Это одна из многочисленных контузий, которые на мне оставила советская армия.
Ну, хули там - средняя температура зимой - минус тридцать. Иногда сорок, реже двадцать. Щитовая казарма из гипсокартона. Где-то там в подземелье беснуется кочегар Коля, которого никто ни разу не видал на поверхности, но благодаря ему по трубам струится чистый кипяток. А толку-то? Гипсокартон - он и есть гипсокартон. Плюс пять внутри казармы - это считай ташкент. Кальсоны с облезлым начёсом и суконное одеяльце, обдроченное предыдущими военнослужащими до фанерного состояния.
Засыпать - тут проблем не было. Соприкоснулся ухом с подушкой и тут же орут "рота подъём!!!". Спрыгиваешь, ничего не видишь, ничего не слышишь и чувствуешь только внутри себя очень маленькую скукожившуюся печень, обледенелые почки и сморщенный от горя желудок.
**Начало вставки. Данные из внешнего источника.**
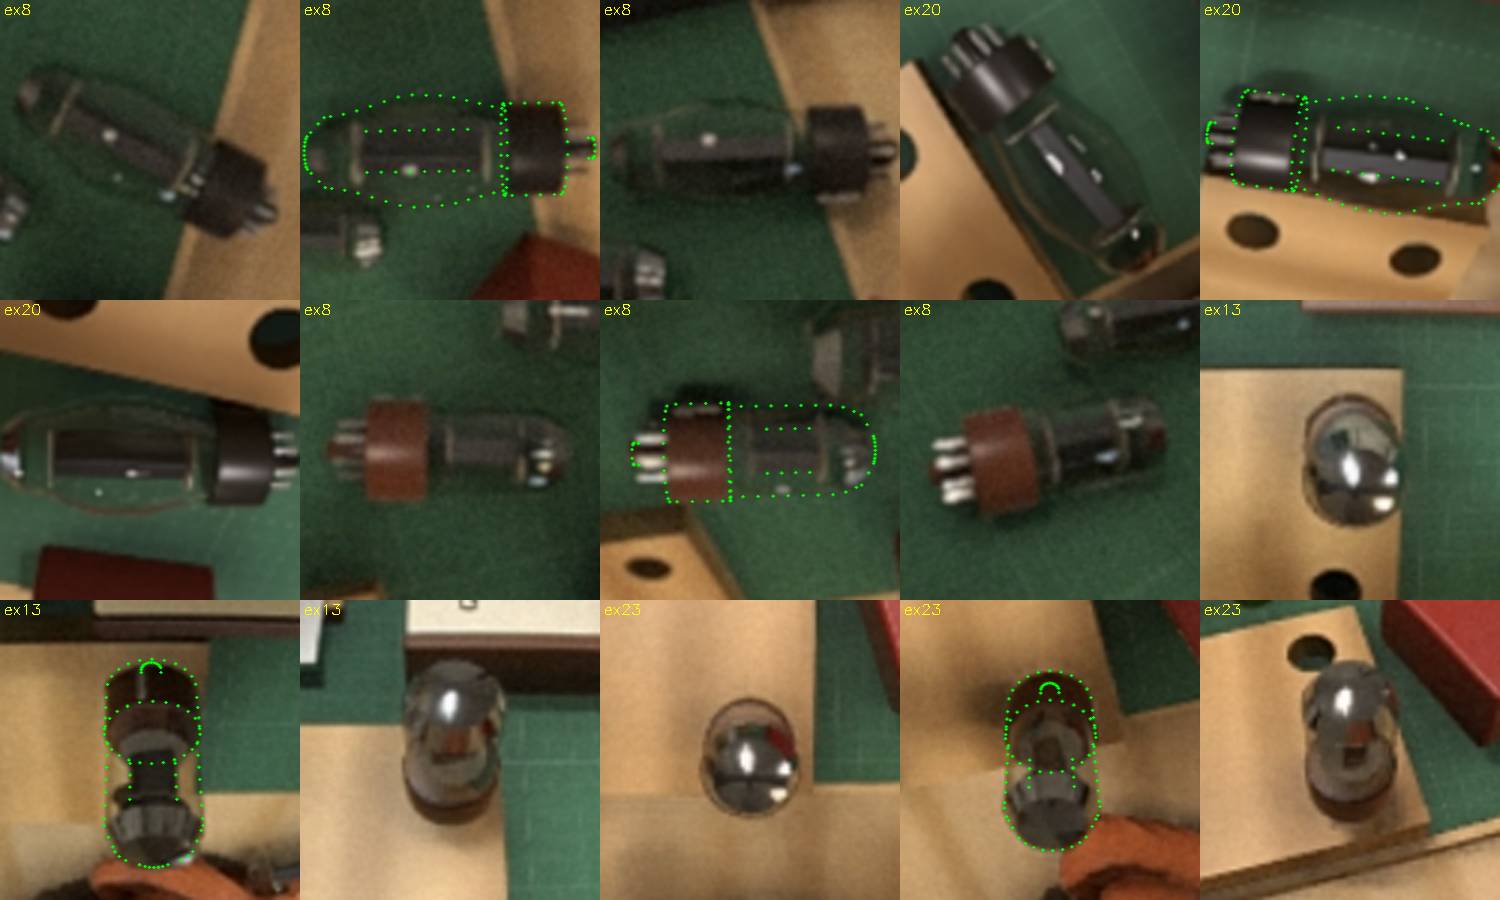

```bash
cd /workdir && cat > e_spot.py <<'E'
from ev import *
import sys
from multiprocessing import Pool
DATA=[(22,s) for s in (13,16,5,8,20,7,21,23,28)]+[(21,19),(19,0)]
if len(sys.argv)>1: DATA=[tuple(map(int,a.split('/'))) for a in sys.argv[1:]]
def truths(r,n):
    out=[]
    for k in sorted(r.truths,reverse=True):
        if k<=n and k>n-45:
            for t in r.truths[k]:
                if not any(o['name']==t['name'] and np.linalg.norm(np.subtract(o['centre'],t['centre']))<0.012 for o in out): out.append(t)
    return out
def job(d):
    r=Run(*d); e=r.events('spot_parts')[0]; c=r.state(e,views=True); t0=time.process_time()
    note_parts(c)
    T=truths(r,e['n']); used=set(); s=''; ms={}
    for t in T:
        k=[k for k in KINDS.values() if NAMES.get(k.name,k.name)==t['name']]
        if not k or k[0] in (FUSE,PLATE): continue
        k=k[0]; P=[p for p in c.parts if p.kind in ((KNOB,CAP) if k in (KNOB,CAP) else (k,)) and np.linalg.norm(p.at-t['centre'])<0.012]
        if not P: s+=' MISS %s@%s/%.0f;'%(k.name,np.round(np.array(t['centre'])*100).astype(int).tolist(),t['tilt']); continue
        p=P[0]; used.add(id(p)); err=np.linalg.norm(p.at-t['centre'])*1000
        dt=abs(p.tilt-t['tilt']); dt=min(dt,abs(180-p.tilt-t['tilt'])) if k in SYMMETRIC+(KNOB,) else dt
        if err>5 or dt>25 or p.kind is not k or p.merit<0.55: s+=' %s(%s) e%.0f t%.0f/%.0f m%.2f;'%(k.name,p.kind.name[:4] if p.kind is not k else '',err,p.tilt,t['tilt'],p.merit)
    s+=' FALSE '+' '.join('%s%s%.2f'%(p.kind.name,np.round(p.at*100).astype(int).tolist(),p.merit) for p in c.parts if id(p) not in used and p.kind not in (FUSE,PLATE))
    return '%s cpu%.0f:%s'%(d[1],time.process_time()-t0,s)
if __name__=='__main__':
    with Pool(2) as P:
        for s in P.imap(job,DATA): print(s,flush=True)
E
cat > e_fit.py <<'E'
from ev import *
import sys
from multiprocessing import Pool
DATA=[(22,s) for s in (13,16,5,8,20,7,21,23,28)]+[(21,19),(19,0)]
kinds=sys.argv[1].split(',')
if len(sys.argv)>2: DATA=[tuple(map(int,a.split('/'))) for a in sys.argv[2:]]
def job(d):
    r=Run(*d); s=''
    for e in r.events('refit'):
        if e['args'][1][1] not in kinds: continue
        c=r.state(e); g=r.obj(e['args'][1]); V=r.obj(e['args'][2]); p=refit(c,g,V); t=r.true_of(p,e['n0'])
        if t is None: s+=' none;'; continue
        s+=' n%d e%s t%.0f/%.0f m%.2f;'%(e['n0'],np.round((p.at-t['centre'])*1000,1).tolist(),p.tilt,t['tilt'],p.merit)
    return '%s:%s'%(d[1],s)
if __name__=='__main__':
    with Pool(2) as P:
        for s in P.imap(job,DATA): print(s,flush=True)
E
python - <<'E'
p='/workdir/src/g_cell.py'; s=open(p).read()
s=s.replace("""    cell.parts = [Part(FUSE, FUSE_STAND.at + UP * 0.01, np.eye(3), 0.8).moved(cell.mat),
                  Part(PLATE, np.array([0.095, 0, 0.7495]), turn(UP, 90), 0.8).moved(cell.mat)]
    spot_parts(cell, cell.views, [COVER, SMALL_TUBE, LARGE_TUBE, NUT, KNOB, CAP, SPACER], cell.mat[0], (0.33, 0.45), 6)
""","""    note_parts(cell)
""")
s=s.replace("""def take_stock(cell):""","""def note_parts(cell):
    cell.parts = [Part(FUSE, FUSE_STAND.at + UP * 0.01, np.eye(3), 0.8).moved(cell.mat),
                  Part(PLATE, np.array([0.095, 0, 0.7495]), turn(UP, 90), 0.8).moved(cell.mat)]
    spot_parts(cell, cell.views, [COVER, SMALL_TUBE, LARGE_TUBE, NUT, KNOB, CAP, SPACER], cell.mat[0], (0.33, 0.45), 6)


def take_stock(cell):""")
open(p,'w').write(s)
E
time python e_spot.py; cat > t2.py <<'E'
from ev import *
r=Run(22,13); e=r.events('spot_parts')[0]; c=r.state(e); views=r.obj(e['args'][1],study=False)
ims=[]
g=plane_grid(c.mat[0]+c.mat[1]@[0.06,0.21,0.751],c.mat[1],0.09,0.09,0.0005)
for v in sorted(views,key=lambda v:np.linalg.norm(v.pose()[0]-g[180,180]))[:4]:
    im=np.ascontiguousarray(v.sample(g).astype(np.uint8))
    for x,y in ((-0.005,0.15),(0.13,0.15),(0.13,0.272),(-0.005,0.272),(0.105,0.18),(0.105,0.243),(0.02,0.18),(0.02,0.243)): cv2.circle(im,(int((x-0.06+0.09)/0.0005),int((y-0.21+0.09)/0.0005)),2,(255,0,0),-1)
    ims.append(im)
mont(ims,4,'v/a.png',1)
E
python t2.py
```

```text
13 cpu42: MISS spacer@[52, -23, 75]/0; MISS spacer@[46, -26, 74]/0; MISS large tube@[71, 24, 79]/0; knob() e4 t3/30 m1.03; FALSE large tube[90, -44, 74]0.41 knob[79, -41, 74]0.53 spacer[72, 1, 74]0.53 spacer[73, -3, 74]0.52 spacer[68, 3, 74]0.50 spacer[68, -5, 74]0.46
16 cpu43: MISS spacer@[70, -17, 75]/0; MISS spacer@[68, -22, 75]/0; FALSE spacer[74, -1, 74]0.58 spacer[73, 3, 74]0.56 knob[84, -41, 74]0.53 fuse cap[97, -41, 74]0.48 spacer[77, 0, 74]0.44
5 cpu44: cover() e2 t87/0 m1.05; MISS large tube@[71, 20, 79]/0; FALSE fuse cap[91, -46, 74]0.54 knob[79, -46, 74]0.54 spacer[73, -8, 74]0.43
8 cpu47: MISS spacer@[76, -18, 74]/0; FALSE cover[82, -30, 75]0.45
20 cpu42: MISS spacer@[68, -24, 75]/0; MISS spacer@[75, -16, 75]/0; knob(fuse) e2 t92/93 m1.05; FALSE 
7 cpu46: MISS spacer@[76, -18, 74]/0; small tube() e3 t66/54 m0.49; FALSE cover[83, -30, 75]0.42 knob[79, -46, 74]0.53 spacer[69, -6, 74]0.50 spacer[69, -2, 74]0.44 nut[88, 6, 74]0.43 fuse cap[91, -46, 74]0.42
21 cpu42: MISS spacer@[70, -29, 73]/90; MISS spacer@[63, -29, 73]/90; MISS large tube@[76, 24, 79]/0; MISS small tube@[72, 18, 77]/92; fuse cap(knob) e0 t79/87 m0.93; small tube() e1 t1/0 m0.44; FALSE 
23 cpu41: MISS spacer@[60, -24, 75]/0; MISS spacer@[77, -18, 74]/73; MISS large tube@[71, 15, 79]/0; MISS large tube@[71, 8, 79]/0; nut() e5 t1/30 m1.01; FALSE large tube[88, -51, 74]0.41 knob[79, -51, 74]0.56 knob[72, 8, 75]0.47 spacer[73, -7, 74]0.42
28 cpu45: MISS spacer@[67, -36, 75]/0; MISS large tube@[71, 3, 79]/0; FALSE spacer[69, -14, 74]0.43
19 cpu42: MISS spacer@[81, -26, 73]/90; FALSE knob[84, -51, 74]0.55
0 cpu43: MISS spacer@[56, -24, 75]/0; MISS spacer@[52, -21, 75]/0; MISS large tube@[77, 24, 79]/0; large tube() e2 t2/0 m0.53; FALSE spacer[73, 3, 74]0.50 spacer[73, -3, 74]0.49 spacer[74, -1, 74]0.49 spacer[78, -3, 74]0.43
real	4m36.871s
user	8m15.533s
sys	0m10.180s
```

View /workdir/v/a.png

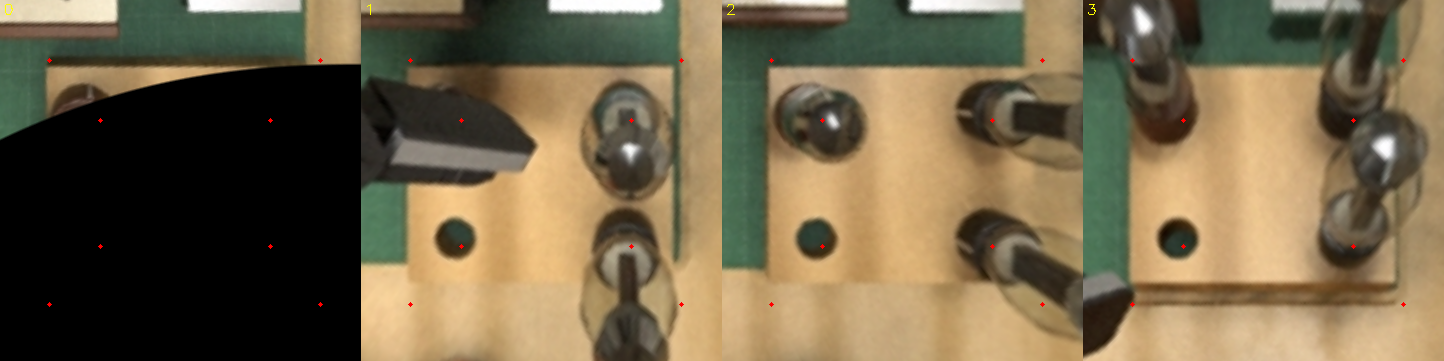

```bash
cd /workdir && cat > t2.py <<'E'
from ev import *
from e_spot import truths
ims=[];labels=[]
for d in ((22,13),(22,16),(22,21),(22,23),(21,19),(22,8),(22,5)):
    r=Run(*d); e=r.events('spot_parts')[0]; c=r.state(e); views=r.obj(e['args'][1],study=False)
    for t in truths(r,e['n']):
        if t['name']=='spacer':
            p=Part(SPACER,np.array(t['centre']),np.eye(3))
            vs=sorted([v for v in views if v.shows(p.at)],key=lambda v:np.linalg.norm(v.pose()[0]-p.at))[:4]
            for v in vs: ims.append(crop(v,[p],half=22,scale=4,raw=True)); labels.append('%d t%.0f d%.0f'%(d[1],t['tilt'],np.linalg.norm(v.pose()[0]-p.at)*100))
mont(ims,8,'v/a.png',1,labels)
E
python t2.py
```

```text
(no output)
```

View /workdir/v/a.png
Потом я хрустел в столовой твёрдой как айсберг перловой кашей, запивал её прохладным чаем и старался не думать про то, что впереди у меня двенадцать часов долбления никому не нужной траншеи на свежем воздухе. И ведь лом ещё хуй добудешь - за лом передерутся чечено-ингушские военные строители, ибо лом - он, хоть немного, но согревает. А я буду долбить лопатой - тюк-тюк. На каждый тюк откалывается микроскопическая крошка. Ни пользы, ни тепла.
Зато по этому именно поводу я однажды испытал истинное счастье.
Послали меня как-то со стройплощадки с пустяковым каким-то донесением в часть. Было часа четыре, то есть уже темно, лес. Ну, медведи там, волки чем-то хрустят в кустах - к этому быстро привыкаешь. Мне тогда было уже вообще всё похуй. Если бы меня съел медведь, то апостол Пётр погладил бы меня по голове и сказал бы: "Погрейся пока в предбаннике, потом поговорим".
Передал донесение в штаб, задумался. Ну, как задумался - мысли в армии все простые: да ну ё нахуй или а пошли вы все в пизду. Других мыслей не бывает.
Пошёл в роту, прислушался как храпит в каптёрке прапорщик Ревякин и тихо-тихо пробрался в сушилку для валенок - самое тёплое место во всём помещении. Улёгся на трубы с кипятком и счастливо заснул.
Проснулся часа через два от воплей азербайджанского сержанта Файзиева: "Ставить бушлята на сушилька и строиса все на казарма!"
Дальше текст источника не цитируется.